Mar 26th, 2017: Monsters

xoxoxoBruce • Mar 26, 2017 2:11 am
♫Scary monsters in the neighborhood
Scary monsters made of ticky tacky
♫Scary monsters in the neighborhood
Scary monsters none the same.

♫There's a green one and a pink one
And a blue one and a yellow one,
♫They're all made out of ticky tacky
And no two look just the same.

Got a friend or relative that deserves payback? A neighbor that dumps lawn clippings over your fence.
A bully picking on your baby? A cow orker who screwed you out of a promotion. Or somebody you
just don't like?
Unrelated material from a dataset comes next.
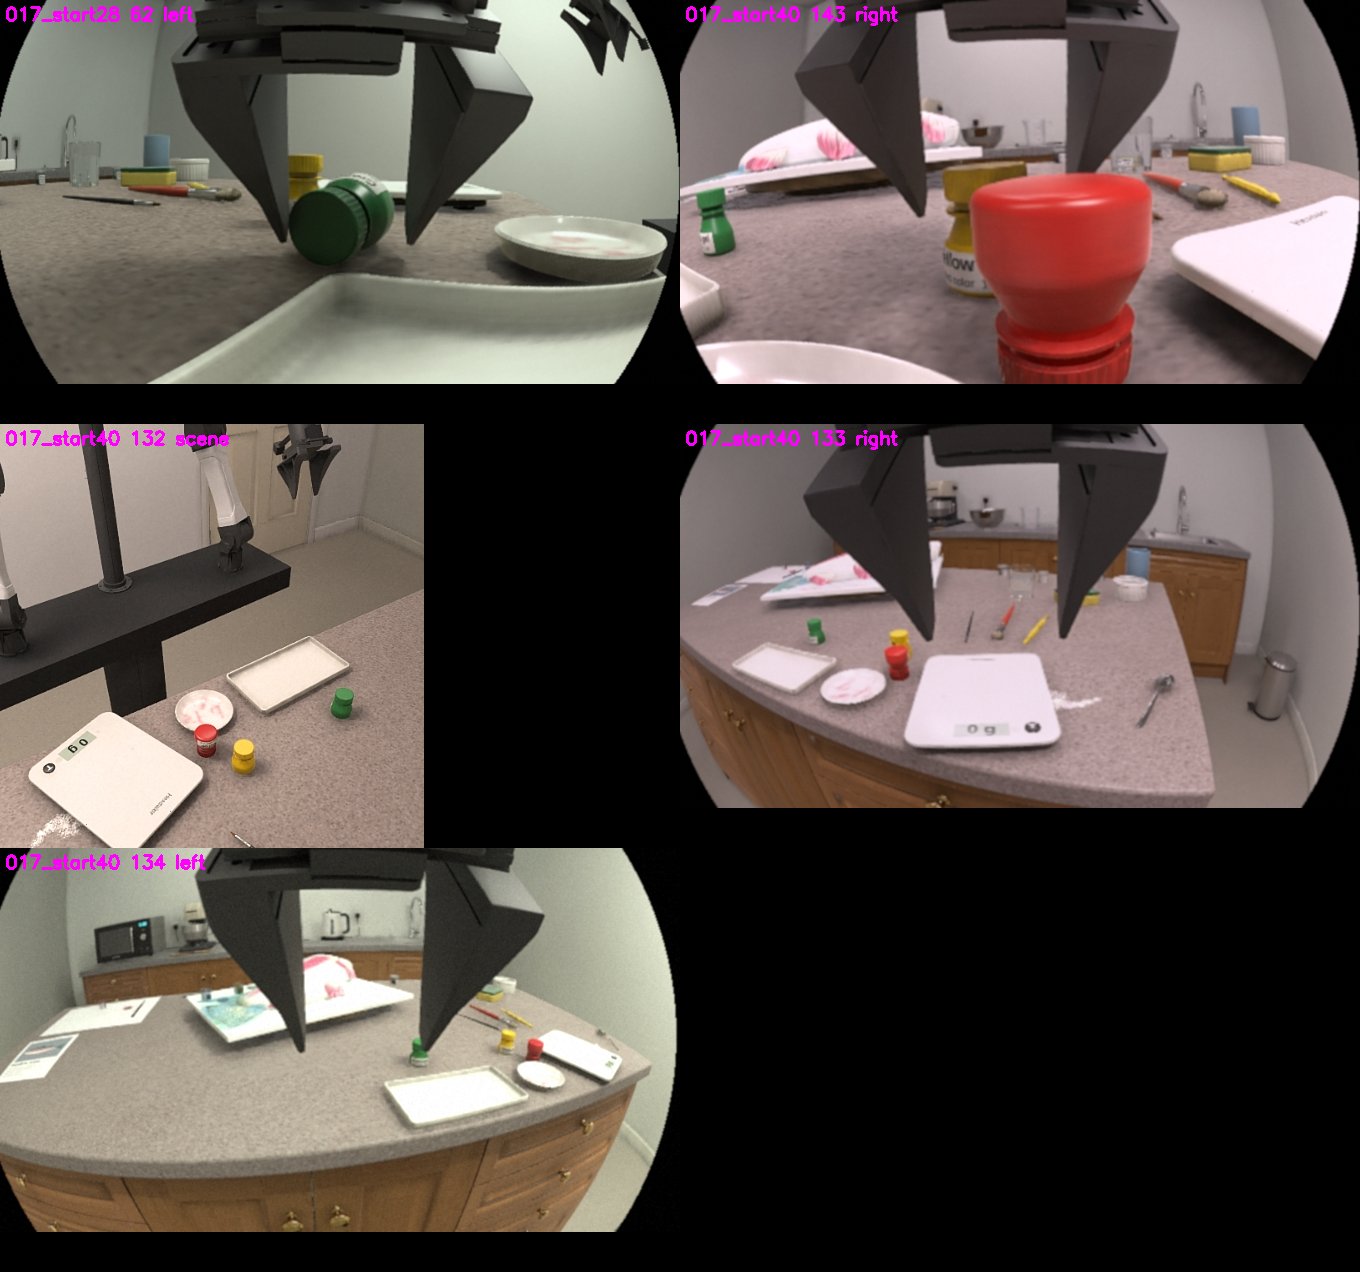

You can use things around the house to make a monster that'll make them throw those
shorts/panties away. :yesnod:

Image

In 1965, Forrest J. Ackerman hired legendary movie make-up artist Dick Smith to produce a
Famous Monsters of Filmland Do-It-Yourself Monster Make-Up Handbook. Smith (1922-2014)
was the guy who did the award-winning make-up for movies like The Exorcist, Little Big Man,
The Godfather, Taxi Driver and Ken Russell’s Altered States. Smith’s special edition illustrated
magazine presented a 100-page step-by-step guide on how to get the look for some of cinema’s
best-known movie monsters. Using a range of everyday objects—from crepe paper and
breadcrumbs to ping pong balls—Smith shared some of his best-kept secrets of the trade.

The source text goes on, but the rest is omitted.